Mussorgsky's Boris Godunov consists of a series of scenes from the tsar's history, several of them starring different characters, so there's plenty of opportunity for one of these to steal the show. In last night's performance at Savonlinna, there were a number of attempted robberies.
The first of these came from Giorgi Kirof as the bibulous monk Varlaam. Egged on by Vuokko Kekäläinen's Innkeeper (every bit as entertainingly sozzled), Kirof gave us a rumbustious account of Ivan the Terrible's siege of Kazan, Russian dance moves included, and was brilliantly convincing in the scene in which he exposes Grigory's deceit.
Another attempt at daylight robbery came from the diminutive Dan Karlström as the Holy Fool whose last kopek is stolen by the street urchins but who refuses to bless Boris for giving him alms. It's one of the most compelling scenes that Mussorgsky (or, arguably, anyone else) ever wrote, and Karlström's high, clear and plaintive voice was spellbinding.

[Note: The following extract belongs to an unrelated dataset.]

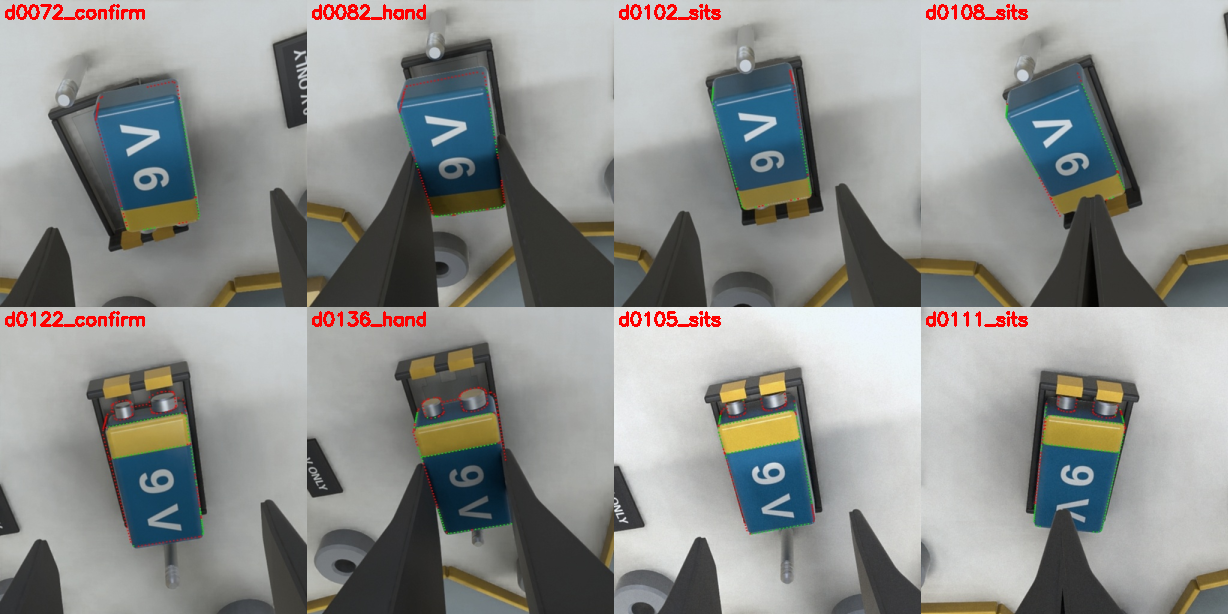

Throughout the evening, the Savonlinna chorus, grown by an additional 20 members over that of last night's Tosca, made a vigorous effort to make the show their own. Mussorgsky gives the chorus some exceptionally fine tools with which to do so, starting with the opening scene in which the policeman coerces an erratic populace into chanting in support of Boris. The scene has a particularly Russian hilarity, and feels alarmingly timeless – this could be Putin's Russia as easily as Ivan's. In the huge plainchant infused scenes of the coronation and St Basil's Cathedral Square, the chorus was simply magnificent, drowning us in a tidal wave of sound.

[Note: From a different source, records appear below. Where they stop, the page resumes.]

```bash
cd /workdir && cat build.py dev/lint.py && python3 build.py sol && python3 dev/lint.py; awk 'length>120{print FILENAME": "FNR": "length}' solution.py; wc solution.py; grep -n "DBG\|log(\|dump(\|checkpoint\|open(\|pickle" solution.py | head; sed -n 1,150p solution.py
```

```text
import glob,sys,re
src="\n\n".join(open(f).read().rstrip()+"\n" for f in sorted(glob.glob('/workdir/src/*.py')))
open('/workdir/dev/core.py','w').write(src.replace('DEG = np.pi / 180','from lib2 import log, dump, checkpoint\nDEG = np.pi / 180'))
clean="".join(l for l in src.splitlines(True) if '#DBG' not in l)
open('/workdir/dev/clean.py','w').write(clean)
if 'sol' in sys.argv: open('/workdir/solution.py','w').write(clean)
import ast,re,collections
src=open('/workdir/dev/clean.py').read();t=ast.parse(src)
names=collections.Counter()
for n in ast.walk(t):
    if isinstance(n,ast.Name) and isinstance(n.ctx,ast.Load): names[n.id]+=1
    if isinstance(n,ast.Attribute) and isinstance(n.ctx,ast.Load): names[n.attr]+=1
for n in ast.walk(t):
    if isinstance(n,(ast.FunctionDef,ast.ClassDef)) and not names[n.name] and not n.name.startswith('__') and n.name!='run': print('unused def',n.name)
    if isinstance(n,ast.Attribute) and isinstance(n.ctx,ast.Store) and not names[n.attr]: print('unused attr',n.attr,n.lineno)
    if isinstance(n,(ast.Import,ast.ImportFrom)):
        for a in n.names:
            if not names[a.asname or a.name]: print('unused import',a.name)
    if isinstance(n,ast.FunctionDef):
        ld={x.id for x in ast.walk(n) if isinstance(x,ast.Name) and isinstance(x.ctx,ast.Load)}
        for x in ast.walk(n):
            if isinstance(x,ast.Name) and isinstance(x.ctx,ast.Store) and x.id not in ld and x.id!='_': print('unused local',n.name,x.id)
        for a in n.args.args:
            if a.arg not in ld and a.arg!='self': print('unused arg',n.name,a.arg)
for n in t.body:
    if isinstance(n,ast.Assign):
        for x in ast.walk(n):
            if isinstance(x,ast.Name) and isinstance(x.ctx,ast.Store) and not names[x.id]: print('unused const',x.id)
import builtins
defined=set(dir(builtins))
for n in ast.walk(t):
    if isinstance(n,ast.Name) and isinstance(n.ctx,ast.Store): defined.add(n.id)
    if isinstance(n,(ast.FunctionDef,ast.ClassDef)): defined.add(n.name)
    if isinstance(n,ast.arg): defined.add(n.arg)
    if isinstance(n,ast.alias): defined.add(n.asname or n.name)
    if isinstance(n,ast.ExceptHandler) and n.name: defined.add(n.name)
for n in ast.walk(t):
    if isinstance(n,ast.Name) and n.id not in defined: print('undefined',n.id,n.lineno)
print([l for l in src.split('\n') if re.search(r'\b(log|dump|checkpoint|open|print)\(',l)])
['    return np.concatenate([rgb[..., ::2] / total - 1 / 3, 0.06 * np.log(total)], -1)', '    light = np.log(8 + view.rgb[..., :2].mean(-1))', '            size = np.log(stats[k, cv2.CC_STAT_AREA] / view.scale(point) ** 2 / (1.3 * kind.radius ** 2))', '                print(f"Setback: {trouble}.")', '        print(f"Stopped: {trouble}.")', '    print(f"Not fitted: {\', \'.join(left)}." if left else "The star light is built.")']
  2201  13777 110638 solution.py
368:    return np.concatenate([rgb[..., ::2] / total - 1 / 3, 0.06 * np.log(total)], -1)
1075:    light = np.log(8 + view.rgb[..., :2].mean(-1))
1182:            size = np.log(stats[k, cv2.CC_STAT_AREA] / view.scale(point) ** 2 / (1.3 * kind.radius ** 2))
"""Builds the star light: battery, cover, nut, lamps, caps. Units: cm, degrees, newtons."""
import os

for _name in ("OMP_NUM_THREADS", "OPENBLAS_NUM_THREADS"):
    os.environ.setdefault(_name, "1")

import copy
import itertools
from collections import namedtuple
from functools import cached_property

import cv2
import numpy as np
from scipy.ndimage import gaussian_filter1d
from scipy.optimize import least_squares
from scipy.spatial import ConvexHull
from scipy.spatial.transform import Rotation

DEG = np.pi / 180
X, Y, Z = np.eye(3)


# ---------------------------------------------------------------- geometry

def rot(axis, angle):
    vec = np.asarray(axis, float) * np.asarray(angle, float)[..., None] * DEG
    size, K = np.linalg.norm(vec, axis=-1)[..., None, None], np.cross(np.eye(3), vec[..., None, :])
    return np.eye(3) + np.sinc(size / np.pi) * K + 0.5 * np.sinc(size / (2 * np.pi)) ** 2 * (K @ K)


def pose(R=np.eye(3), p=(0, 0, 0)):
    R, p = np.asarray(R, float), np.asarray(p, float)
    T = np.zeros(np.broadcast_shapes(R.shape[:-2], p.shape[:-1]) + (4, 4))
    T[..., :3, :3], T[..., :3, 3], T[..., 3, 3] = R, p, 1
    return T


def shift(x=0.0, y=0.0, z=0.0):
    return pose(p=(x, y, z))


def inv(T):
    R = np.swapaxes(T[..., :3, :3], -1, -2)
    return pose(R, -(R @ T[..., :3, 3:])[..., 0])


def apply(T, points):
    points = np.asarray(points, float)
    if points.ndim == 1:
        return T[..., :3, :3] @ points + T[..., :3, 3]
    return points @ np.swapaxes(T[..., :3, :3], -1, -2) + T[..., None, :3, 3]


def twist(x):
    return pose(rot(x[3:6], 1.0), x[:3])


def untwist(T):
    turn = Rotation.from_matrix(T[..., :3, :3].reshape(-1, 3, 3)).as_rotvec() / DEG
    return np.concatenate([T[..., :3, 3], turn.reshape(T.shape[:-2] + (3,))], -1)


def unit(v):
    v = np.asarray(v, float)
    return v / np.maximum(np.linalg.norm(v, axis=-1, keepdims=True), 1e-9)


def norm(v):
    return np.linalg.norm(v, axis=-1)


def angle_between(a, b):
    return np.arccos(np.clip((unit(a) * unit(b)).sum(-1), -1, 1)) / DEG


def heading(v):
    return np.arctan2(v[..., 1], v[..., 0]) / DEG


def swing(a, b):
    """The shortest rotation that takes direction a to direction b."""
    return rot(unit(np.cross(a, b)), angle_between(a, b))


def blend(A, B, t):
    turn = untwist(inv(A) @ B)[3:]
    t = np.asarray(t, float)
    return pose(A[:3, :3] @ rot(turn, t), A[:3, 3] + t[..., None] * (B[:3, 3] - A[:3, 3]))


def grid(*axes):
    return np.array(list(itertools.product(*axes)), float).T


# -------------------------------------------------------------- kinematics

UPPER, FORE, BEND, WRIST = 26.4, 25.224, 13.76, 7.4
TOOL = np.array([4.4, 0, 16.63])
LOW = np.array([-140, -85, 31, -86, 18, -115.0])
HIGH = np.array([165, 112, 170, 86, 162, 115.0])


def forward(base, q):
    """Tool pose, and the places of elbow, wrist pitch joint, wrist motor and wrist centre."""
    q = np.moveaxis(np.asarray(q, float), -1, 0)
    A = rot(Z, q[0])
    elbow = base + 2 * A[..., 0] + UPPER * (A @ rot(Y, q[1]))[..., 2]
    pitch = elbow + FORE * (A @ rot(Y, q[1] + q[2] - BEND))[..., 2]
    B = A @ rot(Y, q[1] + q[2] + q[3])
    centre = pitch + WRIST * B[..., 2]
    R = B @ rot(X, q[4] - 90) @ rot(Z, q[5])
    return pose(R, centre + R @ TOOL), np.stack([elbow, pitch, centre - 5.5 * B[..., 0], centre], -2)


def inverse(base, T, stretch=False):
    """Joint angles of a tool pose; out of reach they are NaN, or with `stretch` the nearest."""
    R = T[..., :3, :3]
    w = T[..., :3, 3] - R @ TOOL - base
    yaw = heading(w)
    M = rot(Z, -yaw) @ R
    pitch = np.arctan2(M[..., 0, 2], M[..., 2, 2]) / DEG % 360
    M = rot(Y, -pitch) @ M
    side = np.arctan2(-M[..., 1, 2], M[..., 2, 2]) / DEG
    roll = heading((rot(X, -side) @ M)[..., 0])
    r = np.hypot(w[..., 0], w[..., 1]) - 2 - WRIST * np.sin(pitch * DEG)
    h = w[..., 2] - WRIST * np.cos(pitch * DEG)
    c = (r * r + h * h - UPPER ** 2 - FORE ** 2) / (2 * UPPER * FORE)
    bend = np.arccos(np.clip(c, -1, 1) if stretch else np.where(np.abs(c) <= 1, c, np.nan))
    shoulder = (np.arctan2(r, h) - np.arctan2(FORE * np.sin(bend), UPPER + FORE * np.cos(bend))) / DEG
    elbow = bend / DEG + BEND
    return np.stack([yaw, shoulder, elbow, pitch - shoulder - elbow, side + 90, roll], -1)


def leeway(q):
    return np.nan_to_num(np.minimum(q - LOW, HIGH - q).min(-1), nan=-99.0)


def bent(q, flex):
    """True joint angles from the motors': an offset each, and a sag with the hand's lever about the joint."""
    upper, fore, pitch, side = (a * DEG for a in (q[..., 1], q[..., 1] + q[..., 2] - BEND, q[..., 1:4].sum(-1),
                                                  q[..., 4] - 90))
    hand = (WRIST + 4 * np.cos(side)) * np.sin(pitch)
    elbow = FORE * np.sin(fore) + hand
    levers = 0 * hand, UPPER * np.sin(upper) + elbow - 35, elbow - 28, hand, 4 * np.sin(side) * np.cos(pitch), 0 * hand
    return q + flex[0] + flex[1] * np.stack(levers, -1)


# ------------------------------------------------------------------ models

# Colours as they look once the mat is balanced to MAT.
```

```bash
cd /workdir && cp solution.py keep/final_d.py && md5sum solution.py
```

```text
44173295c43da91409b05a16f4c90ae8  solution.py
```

But for all these determined efforts at larceny, the show remained the property of its rightful owners: Matti Salminen as Boris and conductor Leif Segerstam. Salminen has been one of the great basses of his era, and those in the audience who saw him in his heyday a decade or two ago will have mourned the passing of the sheer vocal heft of the man. The deep bass growl may have gone, but Salminen's artistry remains undimmed: the phrasing, the depth of meaning inflected into every word, his physical presence and his simple but effective gestures. Two scenes stand out: his tyrant's bluster and violence collapsing into self-doubt in the face of Shuisky's guile, and the pathos of the death scene as Boris disintegrates in the arms of his son.